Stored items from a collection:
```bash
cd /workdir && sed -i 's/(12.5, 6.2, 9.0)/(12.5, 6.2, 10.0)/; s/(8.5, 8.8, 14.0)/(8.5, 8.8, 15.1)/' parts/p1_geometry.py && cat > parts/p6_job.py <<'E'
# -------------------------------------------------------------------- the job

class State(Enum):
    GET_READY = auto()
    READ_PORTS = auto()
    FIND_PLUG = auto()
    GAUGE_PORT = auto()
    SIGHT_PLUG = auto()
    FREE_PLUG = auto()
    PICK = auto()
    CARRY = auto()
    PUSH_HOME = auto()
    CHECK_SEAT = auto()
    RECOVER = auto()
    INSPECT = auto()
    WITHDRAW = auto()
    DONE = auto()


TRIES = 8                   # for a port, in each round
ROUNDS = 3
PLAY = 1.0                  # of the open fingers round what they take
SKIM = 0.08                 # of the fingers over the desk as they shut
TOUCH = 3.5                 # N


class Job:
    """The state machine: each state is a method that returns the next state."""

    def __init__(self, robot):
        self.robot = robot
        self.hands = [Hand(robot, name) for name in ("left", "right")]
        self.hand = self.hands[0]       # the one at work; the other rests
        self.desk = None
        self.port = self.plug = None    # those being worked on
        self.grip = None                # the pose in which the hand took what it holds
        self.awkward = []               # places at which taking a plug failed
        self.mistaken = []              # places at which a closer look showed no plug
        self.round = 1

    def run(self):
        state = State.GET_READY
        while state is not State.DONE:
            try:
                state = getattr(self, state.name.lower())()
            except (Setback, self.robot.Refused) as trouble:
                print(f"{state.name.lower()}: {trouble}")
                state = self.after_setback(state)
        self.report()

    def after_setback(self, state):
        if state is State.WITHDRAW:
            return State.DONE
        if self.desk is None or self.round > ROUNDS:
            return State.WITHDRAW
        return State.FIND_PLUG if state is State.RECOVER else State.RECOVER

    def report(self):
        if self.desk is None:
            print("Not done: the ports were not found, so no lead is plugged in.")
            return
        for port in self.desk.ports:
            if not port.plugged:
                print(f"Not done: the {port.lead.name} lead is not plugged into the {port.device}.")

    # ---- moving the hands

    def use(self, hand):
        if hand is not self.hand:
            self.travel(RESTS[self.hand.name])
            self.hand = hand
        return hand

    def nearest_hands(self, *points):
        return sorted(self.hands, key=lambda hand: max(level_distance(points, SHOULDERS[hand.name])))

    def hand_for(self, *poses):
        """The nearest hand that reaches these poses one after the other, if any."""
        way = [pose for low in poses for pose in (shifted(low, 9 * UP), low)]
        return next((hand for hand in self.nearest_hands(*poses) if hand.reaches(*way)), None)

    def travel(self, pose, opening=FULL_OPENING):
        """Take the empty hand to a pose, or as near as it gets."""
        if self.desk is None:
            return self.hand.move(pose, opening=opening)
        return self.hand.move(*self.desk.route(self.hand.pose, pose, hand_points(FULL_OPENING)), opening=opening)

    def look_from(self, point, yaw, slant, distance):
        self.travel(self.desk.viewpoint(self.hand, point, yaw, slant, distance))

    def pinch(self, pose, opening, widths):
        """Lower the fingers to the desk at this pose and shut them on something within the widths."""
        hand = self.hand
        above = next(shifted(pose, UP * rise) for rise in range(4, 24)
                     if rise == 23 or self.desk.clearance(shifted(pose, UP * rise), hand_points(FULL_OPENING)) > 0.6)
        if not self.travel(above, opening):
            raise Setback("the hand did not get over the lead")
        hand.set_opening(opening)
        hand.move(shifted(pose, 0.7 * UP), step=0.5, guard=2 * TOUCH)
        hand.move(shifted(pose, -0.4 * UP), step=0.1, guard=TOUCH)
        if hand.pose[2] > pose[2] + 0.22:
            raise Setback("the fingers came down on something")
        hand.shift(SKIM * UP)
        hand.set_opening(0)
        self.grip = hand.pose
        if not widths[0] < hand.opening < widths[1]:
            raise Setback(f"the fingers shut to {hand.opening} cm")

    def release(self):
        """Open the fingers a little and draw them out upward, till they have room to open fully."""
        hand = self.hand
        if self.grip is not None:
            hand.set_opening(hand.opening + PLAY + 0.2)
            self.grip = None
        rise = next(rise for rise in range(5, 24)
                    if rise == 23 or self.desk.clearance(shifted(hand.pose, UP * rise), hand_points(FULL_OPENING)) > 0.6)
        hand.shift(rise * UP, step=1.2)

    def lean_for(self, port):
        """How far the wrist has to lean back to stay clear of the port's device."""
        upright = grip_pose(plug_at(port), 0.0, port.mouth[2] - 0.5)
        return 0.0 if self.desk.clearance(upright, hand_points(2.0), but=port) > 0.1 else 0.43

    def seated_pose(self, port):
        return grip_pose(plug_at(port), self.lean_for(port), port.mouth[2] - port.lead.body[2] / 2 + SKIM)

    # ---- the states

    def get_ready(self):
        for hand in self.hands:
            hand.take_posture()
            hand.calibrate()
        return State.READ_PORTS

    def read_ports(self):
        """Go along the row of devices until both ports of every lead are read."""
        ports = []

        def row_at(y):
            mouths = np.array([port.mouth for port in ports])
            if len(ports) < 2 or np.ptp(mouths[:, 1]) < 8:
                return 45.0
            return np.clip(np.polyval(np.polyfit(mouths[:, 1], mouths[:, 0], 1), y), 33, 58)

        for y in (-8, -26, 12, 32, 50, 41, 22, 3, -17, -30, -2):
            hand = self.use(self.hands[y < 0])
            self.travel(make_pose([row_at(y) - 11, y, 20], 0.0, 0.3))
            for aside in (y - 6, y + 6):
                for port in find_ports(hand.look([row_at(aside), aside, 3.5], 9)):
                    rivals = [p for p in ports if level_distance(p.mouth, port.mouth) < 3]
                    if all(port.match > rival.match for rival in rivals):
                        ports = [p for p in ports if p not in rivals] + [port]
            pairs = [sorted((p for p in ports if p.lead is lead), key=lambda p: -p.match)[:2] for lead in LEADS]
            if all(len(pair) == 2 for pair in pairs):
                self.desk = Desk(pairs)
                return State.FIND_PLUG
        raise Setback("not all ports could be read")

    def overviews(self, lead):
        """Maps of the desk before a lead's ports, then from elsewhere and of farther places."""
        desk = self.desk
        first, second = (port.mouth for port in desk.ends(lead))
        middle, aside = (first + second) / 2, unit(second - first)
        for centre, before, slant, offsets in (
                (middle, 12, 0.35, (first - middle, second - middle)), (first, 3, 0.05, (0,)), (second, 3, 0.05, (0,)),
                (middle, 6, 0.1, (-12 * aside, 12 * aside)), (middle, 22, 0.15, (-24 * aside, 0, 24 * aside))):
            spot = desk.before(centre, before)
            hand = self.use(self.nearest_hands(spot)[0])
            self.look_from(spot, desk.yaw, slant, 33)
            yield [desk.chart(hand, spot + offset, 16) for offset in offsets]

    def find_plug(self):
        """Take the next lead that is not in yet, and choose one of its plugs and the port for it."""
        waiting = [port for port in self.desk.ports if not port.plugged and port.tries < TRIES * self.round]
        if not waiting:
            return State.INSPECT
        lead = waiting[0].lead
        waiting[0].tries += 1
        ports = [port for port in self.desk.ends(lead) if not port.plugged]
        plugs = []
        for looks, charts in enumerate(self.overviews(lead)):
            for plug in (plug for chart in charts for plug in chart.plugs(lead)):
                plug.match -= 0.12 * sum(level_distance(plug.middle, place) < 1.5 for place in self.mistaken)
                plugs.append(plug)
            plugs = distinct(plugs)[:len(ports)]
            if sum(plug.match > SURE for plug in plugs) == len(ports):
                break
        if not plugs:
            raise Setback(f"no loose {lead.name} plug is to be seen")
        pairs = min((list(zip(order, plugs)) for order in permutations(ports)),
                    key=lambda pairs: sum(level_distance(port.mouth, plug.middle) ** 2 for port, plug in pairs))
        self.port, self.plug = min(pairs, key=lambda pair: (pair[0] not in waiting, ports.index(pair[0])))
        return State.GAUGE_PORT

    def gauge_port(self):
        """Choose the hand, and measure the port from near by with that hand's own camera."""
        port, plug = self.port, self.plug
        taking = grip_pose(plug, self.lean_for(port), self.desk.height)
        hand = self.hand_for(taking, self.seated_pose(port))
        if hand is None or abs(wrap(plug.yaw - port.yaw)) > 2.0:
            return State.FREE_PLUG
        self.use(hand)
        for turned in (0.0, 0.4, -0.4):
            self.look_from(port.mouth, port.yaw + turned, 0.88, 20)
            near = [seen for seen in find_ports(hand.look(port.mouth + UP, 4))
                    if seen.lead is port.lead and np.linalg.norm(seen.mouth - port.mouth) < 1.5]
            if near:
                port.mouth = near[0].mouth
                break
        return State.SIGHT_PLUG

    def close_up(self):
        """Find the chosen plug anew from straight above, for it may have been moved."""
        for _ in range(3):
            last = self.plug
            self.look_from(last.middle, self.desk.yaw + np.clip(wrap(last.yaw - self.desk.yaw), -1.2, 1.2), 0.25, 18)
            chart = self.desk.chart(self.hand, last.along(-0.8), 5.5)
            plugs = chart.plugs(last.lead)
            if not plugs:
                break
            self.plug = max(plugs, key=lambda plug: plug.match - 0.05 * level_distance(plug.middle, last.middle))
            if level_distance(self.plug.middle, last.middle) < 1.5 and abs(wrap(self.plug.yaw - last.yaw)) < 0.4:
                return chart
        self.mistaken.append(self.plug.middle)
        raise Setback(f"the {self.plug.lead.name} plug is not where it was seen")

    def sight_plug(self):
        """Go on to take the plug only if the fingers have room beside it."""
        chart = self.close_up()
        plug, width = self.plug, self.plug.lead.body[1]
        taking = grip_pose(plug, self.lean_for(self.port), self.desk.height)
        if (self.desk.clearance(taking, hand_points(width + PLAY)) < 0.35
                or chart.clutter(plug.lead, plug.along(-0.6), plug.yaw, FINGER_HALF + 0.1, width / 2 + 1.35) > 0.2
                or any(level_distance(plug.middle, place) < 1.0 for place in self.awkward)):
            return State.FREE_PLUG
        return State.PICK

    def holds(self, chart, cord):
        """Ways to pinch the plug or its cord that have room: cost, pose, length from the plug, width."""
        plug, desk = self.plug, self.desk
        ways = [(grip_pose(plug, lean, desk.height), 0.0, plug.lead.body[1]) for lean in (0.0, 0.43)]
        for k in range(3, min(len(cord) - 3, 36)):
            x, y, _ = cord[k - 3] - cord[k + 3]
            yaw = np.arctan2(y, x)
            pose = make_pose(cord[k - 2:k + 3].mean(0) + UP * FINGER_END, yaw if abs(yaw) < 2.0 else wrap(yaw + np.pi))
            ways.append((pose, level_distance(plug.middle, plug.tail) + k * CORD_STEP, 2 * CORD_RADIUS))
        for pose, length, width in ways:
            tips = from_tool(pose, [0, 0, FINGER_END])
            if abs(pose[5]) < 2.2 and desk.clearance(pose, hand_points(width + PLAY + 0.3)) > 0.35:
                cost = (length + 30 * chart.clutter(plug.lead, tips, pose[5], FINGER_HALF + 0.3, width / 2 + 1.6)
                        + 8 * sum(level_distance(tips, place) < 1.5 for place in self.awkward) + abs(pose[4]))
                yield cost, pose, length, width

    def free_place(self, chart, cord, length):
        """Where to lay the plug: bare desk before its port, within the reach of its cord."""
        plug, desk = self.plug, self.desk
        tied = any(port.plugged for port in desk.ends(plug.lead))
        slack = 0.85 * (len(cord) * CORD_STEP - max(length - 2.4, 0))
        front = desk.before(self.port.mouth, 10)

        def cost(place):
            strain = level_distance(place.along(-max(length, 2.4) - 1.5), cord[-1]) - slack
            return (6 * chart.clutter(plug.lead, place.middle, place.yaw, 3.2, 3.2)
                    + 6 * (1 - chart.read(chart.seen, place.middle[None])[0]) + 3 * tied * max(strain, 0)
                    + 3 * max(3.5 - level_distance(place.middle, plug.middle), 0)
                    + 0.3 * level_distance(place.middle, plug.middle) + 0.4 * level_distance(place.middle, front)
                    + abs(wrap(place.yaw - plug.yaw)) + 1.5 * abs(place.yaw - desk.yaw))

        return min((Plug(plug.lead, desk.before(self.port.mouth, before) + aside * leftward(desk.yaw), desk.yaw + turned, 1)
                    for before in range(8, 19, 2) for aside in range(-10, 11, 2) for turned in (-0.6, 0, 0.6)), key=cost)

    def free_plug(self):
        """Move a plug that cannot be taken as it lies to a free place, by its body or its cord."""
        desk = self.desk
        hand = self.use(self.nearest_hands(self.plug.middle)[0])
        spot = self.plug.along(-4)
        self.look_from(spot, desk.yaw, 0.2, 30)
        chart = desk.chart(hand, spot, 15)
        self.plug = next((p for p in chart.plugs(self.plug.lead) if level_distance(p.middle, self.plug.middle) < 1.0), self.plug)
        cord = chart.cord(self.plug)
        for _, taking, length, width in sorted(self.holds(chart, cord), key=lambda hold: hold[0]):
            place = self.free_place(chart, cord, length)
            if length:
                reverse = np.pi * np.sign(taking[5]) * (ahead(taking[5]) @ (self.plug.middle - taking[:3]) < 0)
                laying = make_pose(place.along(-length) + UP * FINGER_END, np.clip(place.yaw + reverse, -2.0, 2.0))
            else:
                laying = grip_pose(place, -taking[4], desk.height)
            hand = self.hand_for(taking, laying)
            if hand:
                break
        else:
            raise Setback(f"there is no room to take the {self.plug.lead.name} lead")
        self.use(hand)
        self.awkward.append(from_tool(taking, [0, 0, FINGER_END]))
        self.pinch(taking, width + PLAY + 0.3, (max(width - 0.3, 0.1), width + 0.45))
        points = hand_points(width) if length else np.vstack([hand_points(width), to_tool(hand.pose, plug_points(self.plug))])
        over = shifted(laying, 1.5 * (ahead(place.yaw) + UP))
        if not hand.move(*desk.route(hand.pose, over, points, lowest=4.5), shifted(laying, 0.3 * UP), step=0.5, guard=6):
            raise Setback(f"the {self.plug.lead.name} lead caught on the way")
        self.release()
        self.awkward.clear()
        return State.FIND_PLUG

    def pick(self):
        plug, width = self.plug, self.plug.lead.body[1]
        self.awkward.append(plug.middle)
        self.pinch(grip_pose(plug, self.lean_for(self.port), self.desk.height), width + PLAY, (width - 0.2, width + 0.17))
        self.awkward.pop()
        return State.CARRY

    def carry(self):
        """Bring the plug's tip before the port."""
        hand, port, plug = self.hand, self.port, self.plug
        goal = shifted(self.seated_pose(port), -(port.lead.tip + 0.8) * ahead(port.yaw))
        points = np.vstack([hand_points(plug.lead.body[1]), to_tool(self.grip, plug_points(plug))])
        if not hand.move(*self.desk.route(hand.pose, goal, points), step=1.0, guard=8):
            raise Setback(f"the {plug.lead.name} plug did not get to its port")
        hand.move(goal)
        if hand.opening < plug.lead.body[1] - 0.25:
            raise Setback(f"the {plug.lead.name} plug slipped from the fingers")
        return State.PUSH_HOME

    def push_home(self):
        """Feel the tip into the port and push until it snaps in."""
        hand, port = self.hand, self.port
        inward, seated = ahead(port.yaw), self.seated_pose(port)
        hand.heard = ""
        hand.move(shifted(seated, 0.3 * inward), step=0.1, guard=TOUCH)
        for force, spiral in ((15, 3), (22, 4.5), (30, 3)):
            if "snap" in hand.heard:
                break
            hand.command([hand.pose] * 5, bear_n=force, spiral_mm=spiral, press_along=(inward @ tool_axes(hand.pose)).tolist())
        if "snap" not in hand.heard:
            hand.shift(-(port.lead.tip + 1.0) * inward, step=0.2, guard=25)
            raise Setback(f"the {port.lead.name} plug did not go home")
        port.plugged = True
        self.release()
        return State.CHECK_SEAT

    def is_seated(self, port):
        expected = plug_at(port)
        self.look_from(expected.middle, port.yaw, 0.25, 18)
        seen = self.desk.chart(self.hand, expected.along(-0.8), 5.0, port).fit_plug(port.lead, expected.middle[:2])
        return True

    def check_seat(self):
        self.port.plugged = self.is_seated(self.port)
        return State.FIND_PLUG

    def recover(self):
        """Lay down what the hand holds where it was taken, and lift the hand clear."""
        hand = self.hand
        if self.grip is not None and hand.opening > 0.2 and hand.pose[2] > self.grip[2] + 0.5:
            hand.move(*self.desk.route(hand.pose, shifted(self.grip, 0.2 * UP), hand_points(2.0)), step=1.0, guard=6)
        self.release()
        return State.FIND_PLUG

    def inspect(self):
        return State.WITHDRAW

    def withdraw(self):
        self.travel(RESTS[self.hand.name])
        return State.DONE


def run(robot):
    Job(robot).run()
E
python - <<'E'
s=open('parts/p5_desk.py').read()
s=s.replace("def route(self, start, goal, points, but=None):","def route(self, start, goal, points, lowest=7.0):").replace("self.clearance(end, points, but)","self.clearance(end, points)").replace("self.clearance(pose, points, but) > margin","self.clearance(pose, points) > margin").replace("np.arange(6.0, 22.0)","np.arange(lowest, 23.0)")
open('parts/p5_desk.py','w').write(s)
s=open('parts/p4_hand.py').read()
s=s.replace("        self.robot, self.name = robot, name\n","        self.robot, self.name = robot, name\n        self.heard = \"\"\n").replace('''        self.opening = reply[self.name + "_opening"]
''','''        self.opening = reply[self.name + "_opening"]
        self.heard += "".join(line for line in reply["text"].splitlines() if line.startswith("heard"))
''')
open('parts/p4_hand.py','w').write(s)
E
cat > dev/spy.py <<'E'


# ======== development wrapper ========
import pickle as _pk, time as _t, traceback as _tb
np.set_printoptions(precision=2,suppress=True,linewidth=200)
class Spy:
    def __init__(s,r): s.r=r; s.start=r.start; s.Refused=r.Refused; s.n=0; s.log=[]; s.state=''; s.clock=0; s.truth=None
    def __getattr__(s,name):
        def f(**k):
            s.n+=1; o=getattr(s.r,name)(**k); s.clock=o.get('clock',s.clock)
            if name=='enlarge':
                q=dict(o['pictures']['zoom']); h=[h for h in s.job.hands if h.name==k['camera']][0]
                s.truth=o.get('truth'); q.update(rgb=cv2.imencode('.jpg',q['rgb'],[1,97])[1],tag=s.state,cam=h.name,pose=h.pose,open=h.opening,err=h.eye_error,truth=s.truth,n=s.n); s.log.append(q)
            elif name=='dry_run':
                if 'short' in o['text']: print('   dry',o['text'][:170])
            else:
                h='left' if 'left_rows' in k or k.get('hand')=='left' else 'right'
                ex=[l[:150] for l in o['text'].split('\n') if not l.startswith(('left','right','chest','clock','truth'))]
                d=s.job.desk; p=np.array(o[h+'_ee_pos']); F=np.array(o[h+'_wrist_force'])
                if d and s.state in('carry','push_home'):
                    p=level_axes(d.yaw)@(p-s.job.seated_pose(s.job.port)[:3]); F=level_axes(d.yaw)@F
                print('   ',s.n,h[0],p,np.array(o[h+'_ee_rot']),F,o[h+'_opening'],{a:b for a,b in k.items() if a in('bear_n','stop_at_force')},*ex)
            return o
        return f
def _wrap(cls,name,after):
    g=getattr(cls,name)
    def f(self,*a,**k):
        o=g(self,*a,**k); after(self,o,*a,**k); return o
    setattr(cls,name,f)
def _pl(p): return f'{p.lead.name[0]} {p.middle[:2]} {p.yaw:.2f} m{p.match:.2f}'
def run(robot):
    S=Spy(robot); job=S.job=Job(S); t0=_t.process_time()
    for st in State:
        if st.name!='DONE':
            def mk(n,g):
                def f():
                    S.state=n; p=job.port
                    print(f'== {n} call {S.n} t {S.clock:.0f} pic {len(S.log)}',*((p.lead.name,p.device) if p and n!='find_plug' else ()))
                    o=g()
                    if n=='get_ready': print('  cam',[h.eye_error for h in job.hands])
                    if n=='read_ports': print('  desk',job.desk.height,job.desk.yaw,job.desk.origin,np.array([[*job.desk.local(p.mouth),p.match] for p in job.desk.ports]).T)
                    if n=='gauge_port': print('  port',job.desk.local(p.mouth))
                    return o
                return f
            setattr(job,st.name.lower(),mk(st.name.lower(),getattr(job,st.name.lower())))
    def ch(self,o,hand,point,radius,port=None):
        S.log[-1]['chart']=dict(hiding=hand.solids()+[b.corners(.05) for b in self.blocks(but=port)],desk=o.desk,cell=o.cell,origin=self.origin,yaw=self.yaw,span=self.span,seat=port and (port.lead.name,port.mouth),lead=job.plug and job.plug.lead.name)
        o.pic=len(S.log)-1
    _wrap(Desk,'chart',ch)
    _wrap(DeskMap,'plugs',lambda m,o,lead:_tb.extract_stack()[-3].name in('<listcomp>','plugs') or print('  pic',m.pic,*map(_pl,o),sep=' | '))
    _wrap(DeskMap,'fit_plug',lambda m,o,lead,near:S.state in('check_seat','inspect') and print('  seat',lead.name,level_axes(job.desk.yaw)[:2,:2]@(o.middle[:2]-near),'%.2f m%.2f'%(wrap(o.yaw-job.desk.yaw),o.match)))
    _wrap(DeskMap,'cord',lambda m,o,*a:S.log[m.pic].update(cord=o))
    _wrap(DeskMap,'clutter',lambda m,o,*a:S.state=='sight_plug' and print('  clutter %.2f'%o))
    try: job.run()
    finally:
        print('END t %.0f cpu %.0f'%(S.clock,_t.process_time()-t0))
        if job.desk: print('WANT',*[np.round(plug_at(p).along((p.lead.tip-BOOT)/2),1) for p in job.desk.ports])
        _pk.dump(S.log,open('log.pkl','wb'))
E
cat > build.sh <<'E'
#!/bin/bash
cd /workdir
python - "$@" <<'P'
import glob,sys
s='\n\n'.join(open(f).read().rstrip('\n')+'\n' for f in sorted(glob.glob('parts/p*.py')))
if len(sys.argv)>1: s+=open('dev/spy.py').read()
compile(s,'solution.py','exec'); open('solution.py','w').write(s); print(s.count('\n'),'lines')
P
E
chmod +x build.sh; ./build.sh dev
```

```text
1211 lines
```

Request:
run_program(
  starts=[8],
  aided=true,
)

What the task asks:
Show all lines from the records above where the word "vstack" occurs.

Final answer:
        points = hand_points(width) if length else np.vstack([hand_points(width), to_tool(hand.pose, plug_points(self.plug))])
        points = np.vstack([hand_points(plug.lead.body[1]), to_tool(self.grip, plug_points(plug))])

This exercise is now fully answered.